More than a few senior executives privately say they are facing doubts about their own relevance in a rapidly changing environment – shaped by the Affordable Care Act, the future negative impact of deficit reduction, a constant onslaught of new technology and cutting edge connectivity tools, and the approaching tidal wave of bright, well-educated executives eager to move to the C-suite.  Many have hinted, or expressed specific concerns, that the speed of change is causing them to question whether they can keep up the pace.

OK, so I am no longer an exclusive Brooks Brothers customer.  It is not the end of the world.  The tailors at the Neiman Marcus flagship store in Dallas, many who look like me, seem to understand my angst and they have assured me that all is really OK. 

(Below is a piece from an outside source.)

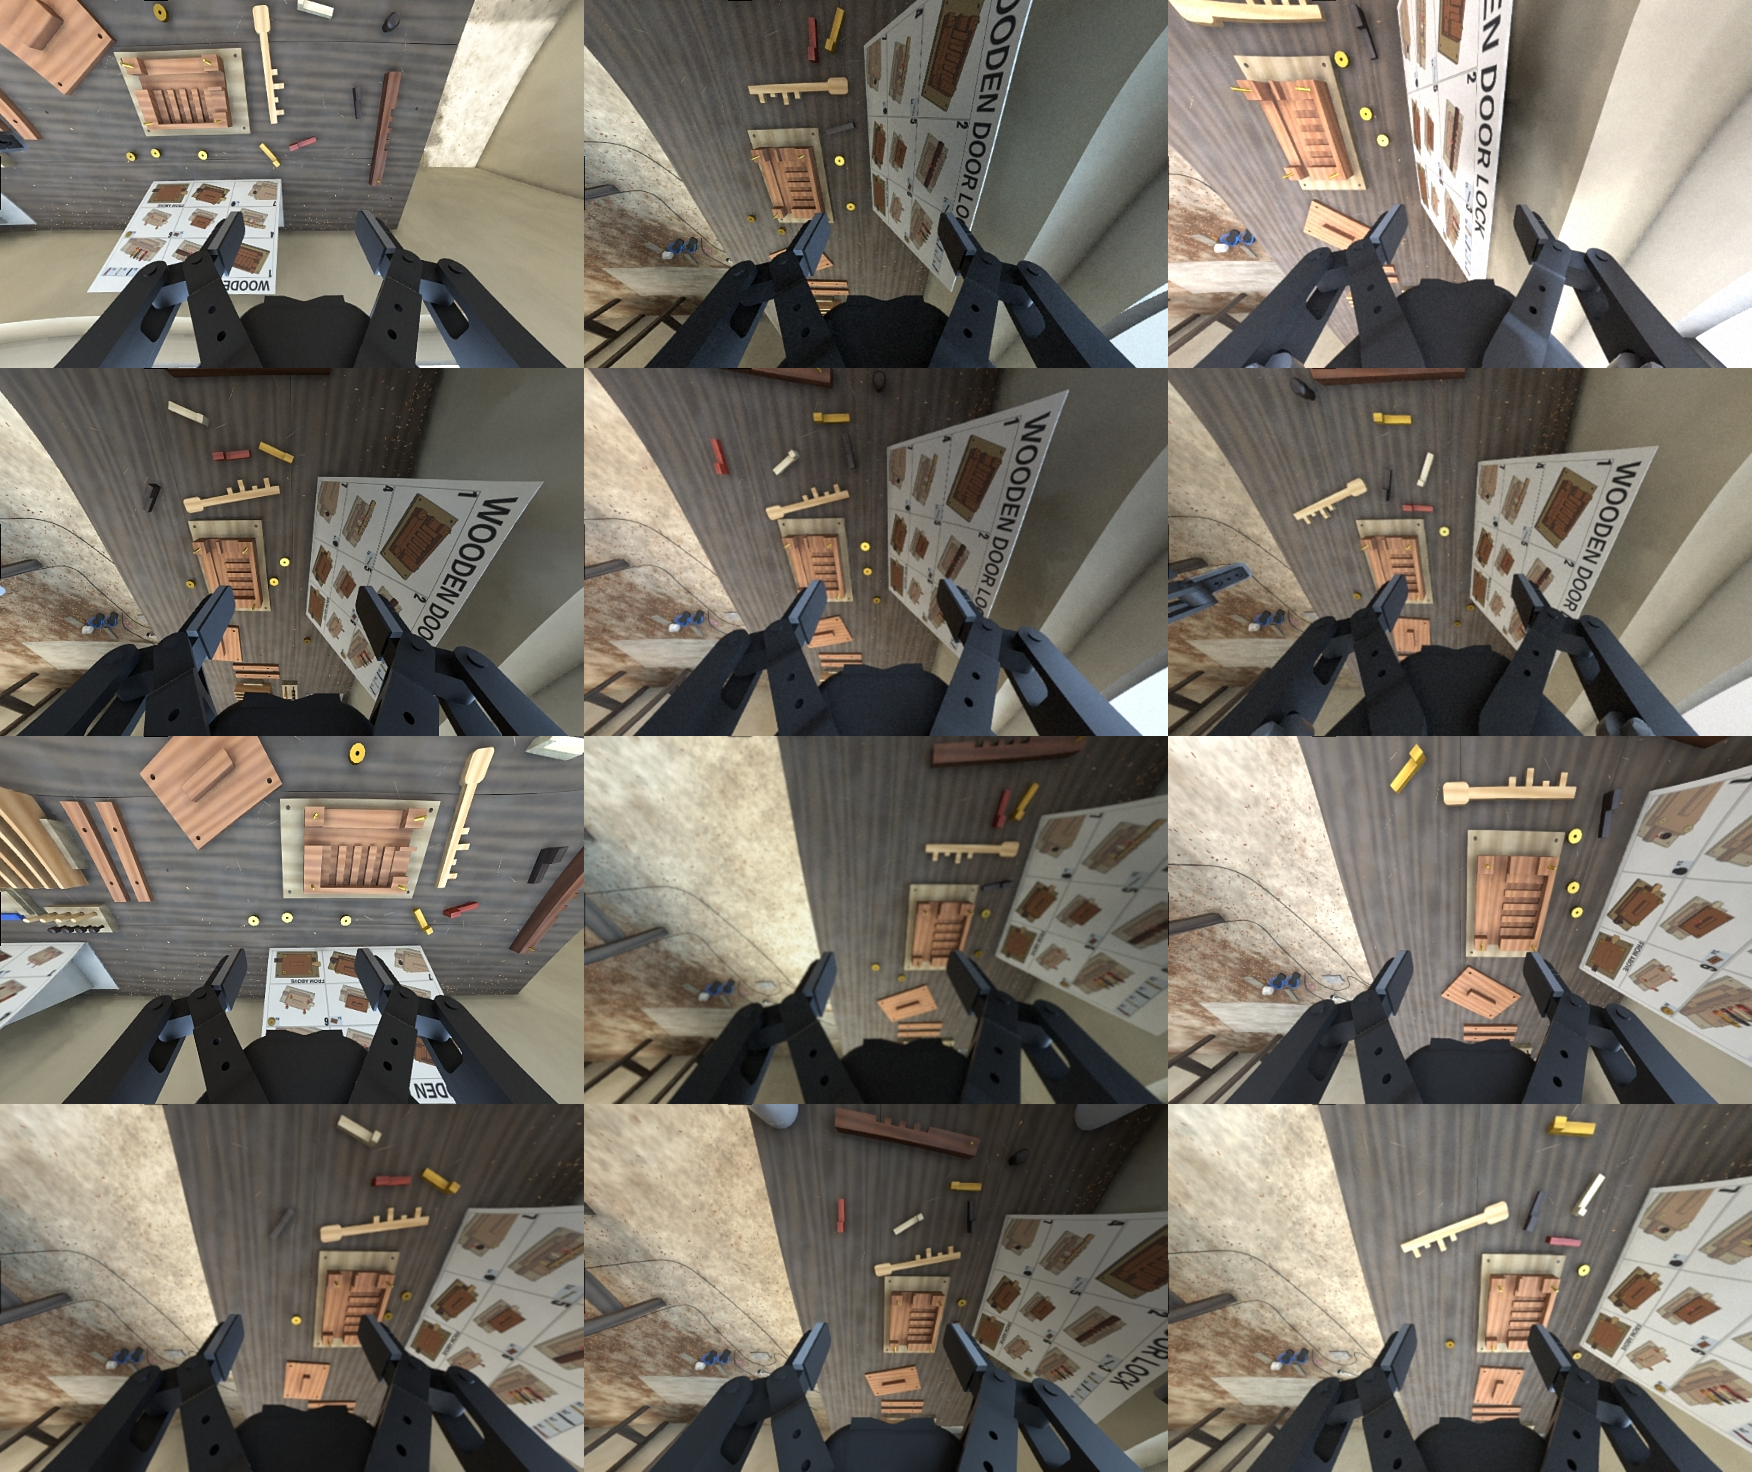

Amid the flurry of senior moments, I would encourage current and future senior executives to keep these points in mind: 

  1. Be Kind, Be Gracious  – There is nothing more attractive than a successful executive who takes the high ground, one of the best, most rewarding places to be.  Talented, competent leaders with a solid track record who are also nice and gracious leaders are absolutely golden.  They are the type of leaders that recruiters covet.
  2. Don’t Feel or Act Threatened – The only leaders who should feel threatened by technology, their age, level of energy or the competition for the best jobs, are those who have not embraced change.  For those who think they can coast into retirement, a bad surprise is probably right around the corner.  In my own case, I have learned more in the last five years than the previous 15.  I am fascinated and excited by the technology and the possibilities created by our ever-increasing connectivity.  I have a social media consultant and I have embraced the various social networking platforms.  Meanwhile, I have come to admire many of today’s popular musicians even if I cannot wear the slim fit suits and straight legged jeans of their younger fans.  Many of my contemporaries roll their eyes in wonder, amazement or skepticism when they ask about the music mix I am listening to, but it works for me and it helps me keep connected with a new generation of clients.  (I recently had my first search with a panel comprised of under-35 candidates and I was reminded, repeatedly, that texting is the new voicemail).
  3. Embrace Change and Technology, If Not Jay Z – Unless you are in the most secure of positions, with an attractive guaranteed severance plan that will allow you to flow into retirement without skipping a financial beat, brand and career management remain a strategic imperative.  Technology and the connectivity offered by the social networking platforms as well as YouTube, provide competent executives with exciting and empowering tools to manage their brand and overcome the traditional market filters of web-based employment portals, job boards and, yes, search firms.  Smart companies hire people who can deliver results – value.  Most avoid candidates – regardless of age – who by their appearance, presence and resume appear out of date and out of sync.

Moral of the story:  Your age should not be an issue unless you allow it to become one.  I am having more fun, with greater intellectual reward than at any time in my career. 

The younger guys will have to run a little faster if they want to catch me, but that might be kind of difficult in those body-clinging new suits. 

OK, I apologize.  That was not so gracious.